- Born: 1962 (age 63–64)
- Education: National Film and Television School

= Tristan Loraine =

British filmmaker and former airline captain

Tristan Loraine is a British filmmaker, former commercial airline pilot, and aviation safety campaigner. His films frequently explore aviation history and aircraft cabin air safety, including the documentaries Welcome Aboard Toxic Airlines, Everybody Flies, American 965, and This Is Your Captain Speaking, as well as the fiction film A Dark Reflection.

He is the founder of the production company Fact Not Fiction Films.

== Early life and aviation career ==
Loraine developed an interest in aviation at the age of seven after watching the 1969 film The Battle of Britain. He began flying lessons at the age of 17, travelling long distances to an international airport to pursue his ambition of becoming a pilot. He later became a commercial airline pilot and served as a captain for British Airways. Loraine was eventually medically retired from flying due to ill health, which he attributed to exposure to contaminated cabin air during so-called "fume events," where engine oil leaks into the aircraft air supply system.

=== Campaigning on cabin air quality ===
Following his retirement, Loraine became a public campaigner on aircraft cabin air safety and a spokesperson for the Global Cabin Air Quality Executive (GCAQE). He argues that the common practice of supplying cabin air from engine "bleed air" systems can allow engine oil contaminants, including tricresyl phosphate (TCP), to enter the aircraft cabin.

His claims have been reported by the BBC, Telegraph and Tambay Bay 28. Regulators and industry bodies, including the CAA, IATA and Boeing, have stated that existing research shows cabin air meets health and safety standards and that no causal link to long-term illness has been established.

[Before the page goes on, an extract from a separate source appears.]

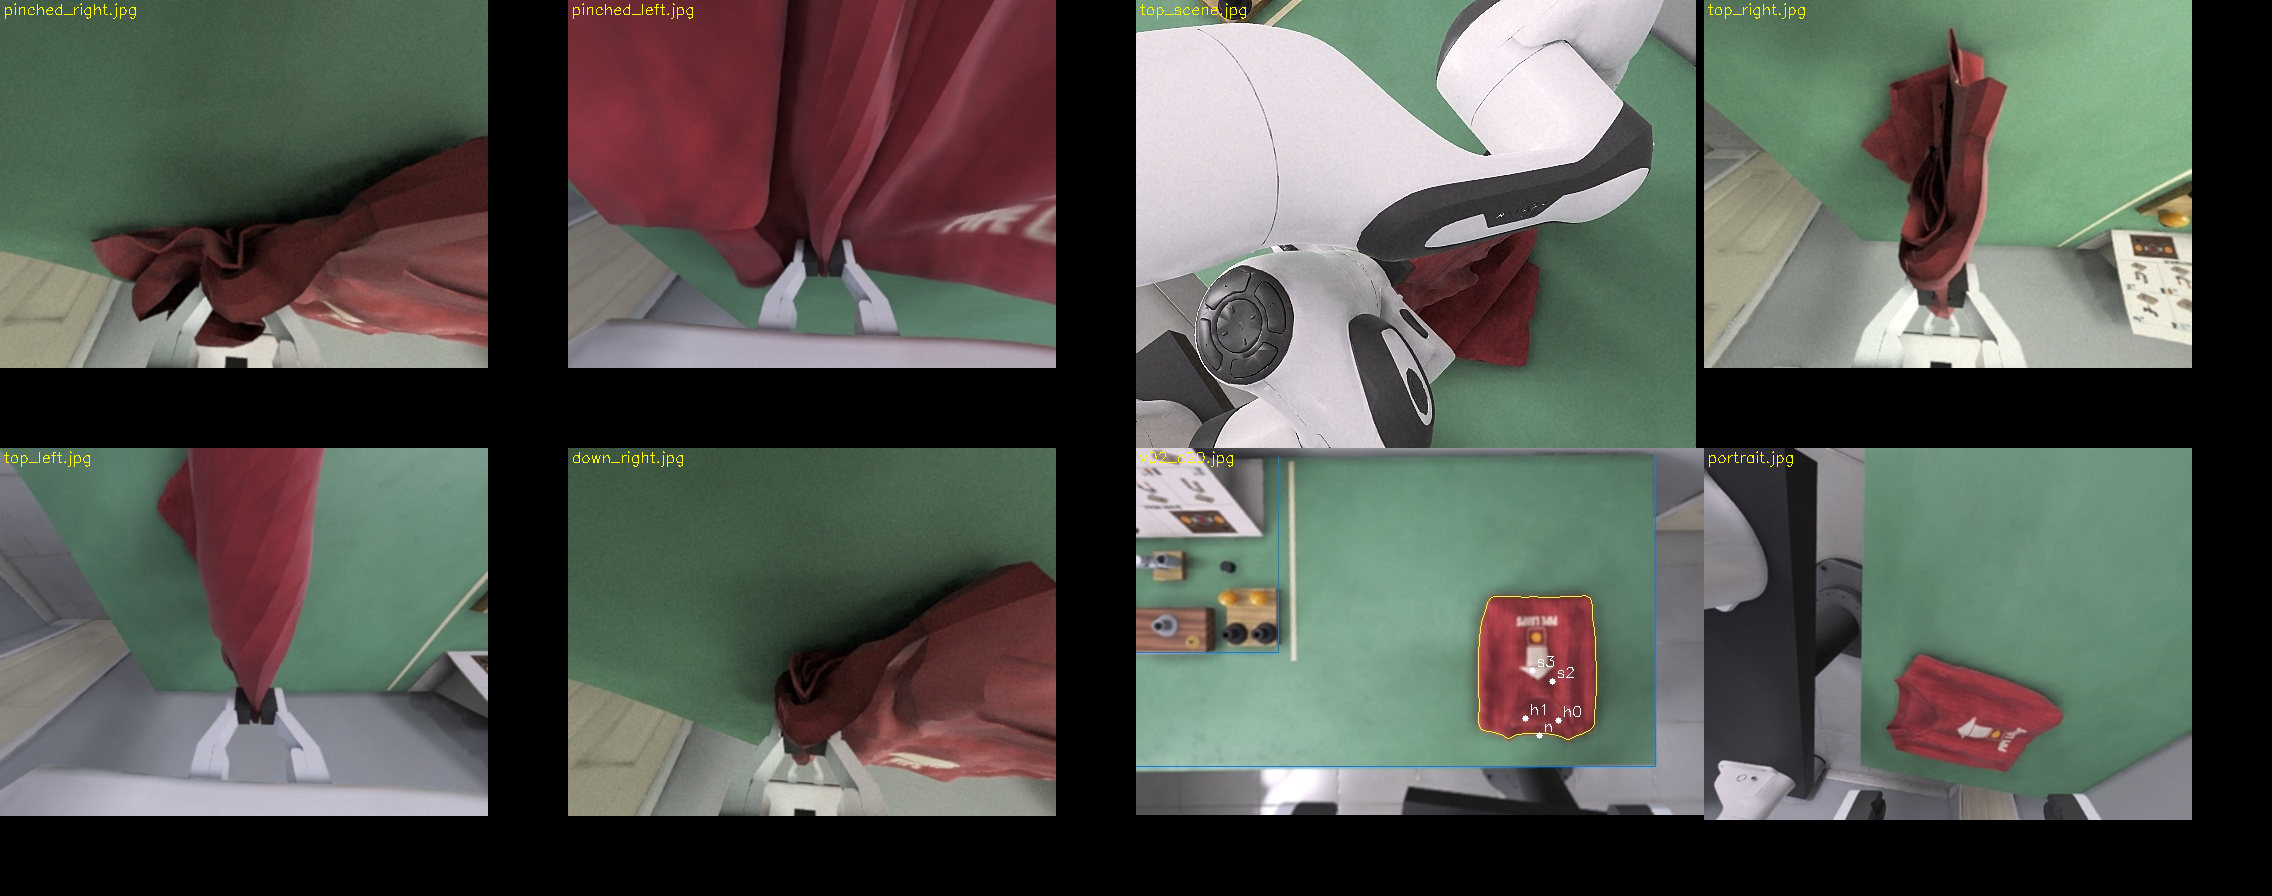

Loraine's work references recommendations from air accident investigation bodies calling for improved monitoring of cabin air, and he has highlighted the Boeing 787 as an example of an aircraft that does not use engine bleed air for cabin ventilation.

In 2015, Loraine received a British Citizen Award at the House of Lords for services to industry related to his research and campaigning.

== Filmmaking career ==
After leaving aviation, Loraine trained at the National Film and Television School. In November 2006, he founded Fact Not Fiction Films. His first documentary, Welcome Aboard Toxic Airlines, investigated claims of contaminated cabin air. The film screened in UK cinemas in 2008.

In 2012, he directed Shady Lady, a World War II aviation docudrama about a B-24 bombing mission from Australia to Borneo, widely regarded as one of the longest bombing missions undertaken at that time.

In 2014, Loraine later wrote, directed, produced and edited the fiction thriller A Dark Reflection, inspired by his experiences and concerns about cabin air safety. The film premiered at the Cannes market and starred Georgina Sutcliffe and Marina Sirtis. Earlier reports on The Hollywood Reporter show the project was originally developed under the title Shadows From the Sky, based on Loraine's novel Toxic Airlines.

In 2019, he co-directed the documentary Everybody Flies with Beth Moran. The film premiered at the Raindance Film Festival and examines the issue of aerotoxic syndrome and cabin air contamination.

In 2021, he directed investigative documentary American 965, which examines the 1995 crash of American Airlines Flight 965 and questions whether contaminated cabin air was considered during the investigation.

In 2025, Loraine directed the documentaries This Is Your Captain Speaking and Our Journey with Lobular Breast Cancer, both of which premiered at Raindance Film Festival. The former focusing on aircraft cabin air safety and the latter examining the campaign for research into lobular breast cancer.

== Other activities ==
Loraine is a co-founder of the Lobular Moon Shot Project, a United Kingdom–based campaign advocating for dedicated research into lobular breast cancer. His wife, Susan Michaelis, was diagnosed with lobular breast cancer in 2013 and lived with the disease for more than a decade. Following estimates that £20 million would be required to fund targeted research into lobular breast cancer, Loraine and Michaelis co-founded the initiative and campaigned for government support. The campaign has received cross-party political support in the United Kingdom, including backing from several hundred Members of Parliament, and has engaged with health officials and policymakers to promote increased investment in lobular breast cancer research.

== Personal life ==
Loraine was married to Susan Michaelis, an Australian-trained pilot, academic, and cancer campaigner. Michaelis was diagnosed with lobular breast cancer in 2013 and later became a prominent advocate for research into the disease. She died in 2025 after living with the illness for more than twelve years.